THE ORDEAL OF ELIZABETH MARSH: A WOMAN IN WORLD HISTORY, by Linda Colley, Pantheon, 363 pages, $27.50
Linda Colley holds a distinguished chair in history at Princeton University, where she is known as a careful, prolific and thorough scholar. "The Ordeal of Elizabeth Marsh" is most unusual, referred to by the author as "a book about a world in a life," meaning specifically the title character, who was born in England and lived from 1735-85.
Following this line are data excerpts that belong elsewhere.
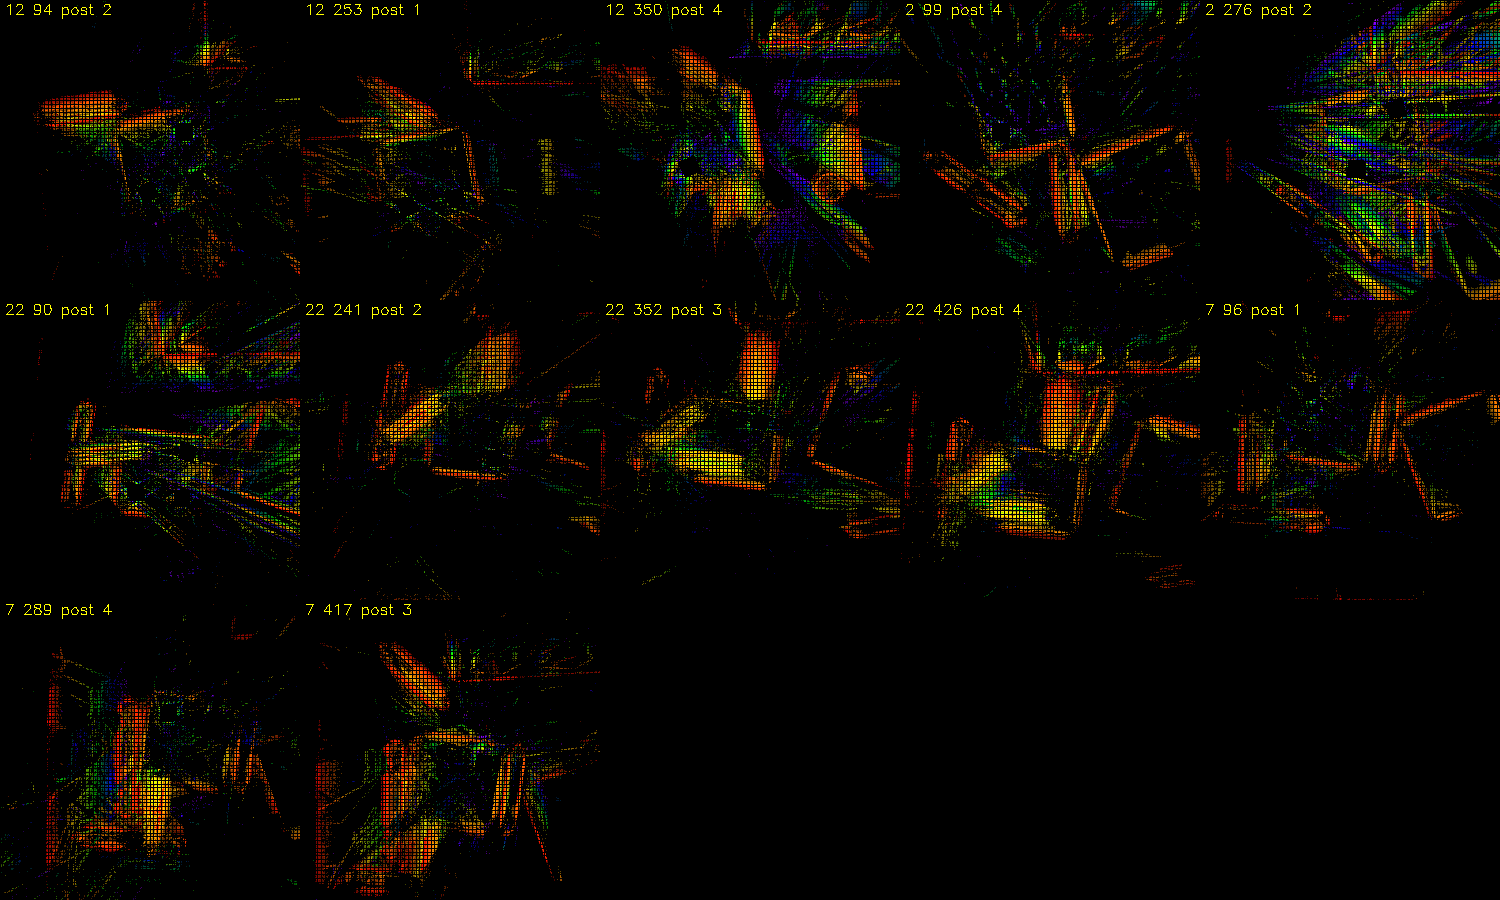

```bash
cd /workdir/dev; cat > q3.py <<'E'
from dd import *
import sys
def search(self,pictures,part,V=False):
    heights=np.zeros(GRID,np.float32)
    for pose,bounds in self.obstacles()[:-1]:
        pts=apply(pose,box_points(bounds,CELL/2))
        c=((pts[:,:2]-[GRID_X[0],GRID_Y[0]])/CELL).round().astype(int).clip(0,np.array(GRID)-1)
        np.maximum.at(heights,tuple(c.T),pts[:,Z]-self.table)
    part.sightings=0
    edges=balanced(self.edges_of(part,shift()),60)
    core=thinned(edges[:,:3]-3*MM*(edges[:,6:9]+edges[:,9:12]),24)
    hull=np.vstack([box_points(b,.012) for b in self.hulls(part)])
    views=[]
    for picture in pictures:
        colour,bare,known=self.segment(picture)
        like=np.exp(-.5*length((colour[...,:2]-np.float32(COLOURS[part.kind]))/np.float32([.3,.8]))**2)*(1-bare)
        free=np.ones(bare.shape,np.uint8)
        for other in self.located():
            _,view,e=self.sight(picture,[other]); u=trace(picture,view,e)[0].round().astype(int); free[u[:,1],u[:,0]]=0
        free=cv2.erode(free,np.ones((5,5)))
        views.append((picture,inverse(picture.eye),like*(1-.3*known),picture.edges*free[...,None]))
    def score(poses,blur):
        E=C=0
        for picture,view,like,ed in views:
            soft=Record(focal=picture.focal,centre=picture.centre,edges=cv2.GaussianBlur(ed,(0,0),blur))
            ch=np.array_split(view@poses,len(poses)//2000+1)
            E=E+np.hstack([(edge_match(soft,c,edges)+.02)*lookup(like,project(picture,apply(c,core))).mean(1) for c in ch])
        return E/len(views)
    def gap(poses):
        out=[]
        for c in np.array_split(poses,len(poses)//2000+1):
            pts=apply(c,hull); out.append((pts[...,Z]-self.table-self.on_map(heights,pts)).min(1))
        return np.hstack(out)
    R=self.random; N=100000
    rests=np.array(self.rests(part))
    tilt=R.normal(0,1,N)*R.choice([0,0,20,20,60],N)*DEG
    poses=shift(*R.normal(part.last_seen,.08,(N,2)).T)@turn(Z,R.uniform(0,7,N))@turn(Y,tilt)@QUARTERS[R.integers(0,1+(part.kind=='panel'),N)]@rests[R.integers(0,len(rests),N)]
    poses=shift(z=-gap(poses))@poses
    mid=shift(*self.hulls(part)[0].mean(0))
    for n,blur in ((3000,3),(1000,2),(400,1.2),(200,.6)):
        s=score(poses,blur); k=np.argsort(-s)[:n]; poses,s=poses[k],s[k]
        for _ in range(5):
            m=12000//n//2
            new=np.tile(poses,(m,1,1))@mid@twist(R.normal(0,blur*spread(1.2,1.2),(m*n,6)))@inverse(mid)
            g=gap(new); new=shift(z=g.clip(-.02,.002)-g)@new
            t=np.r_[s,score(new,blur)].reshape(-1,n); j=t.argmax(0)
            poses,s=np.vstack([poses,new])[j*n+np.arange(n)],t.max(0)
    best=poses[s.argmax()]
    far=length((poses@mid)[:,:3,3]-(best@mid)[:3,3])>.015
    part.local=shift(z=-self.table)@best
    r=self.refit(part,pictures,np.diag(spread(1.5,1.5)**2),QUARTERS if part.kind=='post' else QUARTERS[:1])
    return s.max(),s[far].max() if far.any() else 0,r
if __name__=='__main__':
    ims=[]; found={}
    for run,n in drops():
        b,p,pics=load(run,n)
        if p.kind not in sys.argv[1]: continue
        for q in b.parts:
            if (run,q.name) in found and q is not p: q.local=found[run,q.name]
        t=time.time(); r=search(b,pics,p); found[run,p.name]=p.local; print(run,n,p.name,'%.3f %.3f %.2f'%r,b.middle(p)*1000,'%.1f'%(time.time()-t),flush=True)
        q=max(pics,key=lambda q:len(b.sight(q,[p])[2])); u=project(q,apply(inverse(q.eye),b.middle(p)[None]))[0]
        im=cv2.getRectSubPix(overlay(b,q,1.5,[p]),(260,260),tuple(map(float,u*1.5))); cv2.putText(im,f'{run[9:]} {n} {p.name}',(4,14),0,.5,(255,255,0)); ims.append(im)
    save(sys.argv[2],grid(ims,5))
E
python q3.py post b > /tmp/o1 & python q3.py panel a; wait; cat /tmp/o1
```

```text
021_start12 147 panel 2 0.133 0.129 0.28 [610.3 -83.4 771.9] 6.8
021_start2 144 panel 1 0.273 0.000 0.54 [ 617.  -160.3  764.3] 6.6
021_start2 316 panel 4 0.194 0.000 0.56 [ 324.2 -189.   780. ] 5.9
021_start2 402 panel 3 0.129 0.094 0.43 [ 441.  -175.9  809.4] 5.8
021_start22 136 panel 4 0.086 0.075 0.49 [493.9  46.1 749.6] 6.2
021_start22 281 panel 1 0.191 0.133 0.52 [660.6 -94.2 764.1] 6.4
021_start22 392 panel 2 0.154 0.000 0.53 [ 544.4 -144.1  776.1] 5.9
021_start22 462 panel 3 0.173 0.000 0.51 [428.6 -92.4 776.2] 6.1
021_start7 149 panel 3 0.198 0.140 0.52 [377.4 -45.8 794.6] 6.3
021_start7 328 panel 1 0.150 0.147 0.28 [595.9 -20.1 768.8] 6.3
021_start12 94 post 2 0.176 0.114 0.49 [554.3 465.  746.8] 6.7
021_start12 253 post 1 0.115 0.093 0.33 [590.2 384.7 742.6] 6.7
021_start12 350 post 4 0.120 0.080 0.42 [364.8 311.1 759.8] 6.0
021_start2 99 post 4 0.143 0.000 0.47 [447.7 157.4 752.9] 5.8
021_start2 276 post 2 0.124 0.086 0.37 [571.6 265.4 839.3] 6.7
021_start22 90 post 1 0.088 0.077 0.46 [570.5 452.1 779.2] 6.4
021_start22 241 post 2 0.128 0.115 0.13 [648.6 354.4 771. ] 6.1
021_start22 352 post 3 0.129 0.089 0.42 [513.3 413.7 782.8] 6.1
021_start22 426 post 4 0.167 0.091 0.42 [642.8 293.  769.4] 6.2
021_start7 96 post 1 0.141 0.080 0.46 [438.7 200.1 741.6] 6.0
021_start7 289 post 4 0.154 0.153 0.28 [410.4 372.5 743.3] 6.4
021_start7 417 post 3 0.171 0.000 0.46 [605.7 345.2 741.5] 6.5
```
Although Marsh's life was relatively short, she traveled a great deal and was the first woman to publish in English about Morocco, and the first to carry out extensive exploration of eastern and southern India. Yet Marsh was a shipwright's daughter with little formal education.
Marsh spent time in London, Menorca, Rio de Janeiro and the Cape of Africa. She also speculated in land in Florida, was involved in the French and Indian War, was linked to voyages to the Pacific, and was both owner and victim in three different slavery systems.
She died, unfortunately, of breast cancer, after having endured a mastectomy in Calcutta without anaesthetic. Most 18th-century women who underwent such risky and painful operations died either immediately or several months later — and Marsh died seven months after her surgery at the age of 49.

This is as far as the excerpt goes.